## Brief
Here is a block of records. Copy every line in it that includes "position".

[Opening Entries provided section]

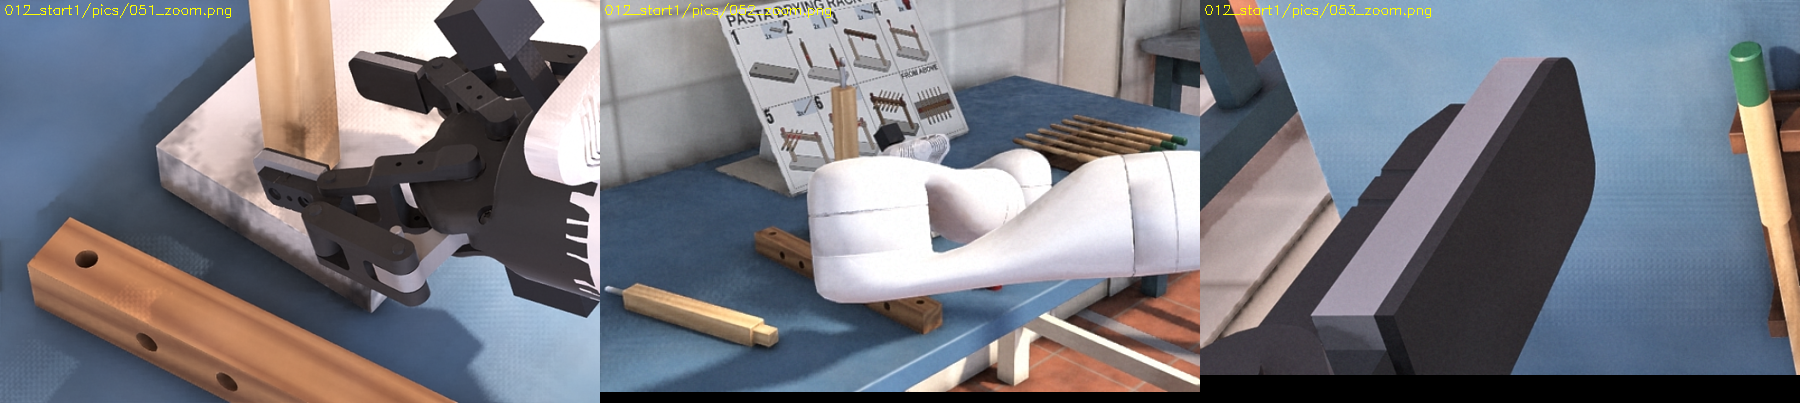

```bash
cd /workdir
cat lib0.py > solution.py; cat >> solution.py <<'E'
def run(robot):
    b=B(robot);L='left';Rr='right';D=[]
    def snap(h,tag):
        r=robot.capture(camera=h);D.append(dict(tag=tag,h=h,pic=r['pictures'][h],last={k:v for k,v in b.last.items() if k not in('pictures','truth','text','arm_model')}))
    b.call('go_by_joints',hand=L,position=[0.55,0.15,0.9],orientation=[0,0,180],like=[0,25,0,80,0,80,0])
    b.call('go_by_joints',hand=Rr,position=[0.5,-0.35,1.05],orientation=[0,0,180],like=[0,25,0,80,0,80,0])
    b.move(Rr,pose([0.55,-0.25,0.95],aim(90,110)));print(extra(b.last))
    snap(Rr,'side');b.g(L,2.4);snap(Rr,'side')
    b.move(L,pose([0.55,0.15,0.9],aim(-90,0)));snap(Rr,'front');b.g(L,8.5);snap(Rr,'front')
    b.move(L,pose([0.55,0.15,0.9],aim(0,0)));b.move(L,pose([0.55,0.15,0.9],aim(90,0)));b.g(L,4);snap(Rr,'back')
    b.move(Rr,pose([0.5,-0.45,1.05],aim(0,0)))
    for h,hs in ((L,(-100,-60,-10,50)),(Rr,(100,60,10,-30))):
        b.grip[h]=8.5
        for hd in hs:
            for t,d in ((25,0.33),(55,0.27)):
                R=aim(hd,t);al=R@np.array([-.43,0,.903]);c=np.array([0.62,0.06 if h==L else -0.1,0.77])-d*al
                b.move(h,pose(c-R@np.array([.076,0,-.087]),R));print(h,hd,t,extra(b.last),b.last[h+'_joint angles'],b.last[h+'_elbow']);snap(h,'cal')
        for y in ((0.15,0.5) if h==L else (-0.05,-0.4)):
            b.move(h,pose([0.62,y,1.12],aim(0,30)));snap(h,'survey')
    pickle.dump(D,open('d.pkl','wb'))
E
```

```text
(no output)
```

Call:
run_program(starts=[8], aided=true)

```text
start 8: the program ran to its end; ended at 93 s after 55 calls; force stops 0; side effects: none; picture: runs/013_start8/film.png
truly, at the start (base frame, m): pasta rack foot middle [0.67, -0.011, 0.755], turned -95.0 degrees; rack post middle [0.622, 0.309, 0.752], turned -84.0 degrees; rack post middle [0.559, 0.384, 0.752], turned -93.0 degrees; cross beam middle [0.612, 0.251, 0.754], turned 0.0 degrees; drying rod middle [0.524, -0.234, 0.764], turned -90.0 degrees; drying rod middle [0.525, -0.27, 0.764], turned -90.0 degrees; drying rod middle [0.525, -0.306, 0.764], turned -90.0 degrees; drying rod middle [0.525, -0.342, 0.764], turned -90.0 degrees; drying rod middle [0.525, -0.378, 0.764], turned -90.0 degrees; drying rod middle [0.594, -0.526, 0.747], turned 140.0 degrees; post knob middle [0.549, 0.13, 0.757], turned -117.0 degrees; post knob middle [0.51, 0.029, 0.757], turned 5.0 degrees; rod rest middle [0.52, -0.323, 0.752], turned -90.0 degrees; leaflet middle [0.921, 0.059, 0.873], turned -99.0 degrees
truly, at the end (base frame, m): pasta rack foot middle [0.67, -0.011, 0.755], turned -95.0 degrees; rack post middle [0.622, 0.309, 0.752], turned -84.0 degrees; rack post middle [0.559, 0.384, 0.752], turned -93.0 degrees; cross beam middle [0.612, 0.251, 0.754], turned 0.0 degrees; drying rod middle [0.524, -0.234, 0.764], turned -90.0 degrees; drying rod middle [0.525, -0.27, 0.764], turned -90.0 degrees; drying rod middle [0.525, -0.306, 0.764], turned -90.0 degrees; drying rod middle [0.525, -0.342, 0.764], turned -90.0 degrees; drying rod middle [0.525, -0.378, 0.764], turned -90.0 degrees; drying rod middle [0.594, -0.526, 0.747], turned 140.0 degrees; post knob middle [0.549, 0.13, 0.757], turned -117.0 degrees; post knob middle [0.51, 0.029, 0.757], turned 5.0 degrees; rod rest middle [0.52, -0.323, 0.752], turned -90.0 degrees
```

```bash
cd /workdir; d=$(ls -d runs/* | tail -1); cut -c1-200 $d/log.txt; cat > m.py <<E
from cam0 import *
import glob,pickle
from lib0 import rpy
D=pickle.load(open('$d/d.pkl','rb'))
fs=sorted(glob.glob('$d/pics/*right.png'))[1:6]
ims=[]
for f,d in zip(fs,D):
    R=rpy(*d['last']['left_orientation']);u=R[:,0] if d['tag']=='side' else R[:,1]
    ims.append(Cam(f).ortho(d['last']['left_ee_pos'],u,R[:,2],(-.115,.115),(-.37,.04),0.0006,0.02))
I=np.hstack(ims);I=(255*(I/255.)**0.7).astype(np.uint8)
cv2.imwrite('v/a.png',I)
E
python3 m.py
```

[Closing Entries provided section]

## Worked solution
    b.call('go_by_joints',hand=L,position=[0.55,0.15,0.9],orientation=[0,0,180],like=[0,25,0,80,0,80,0])
    b.call('go_by_joints',hand=Rr,position=[0.5,-0.35,1.05],orientation=[0,0,180],like=[0,25,0,80,0,80,0])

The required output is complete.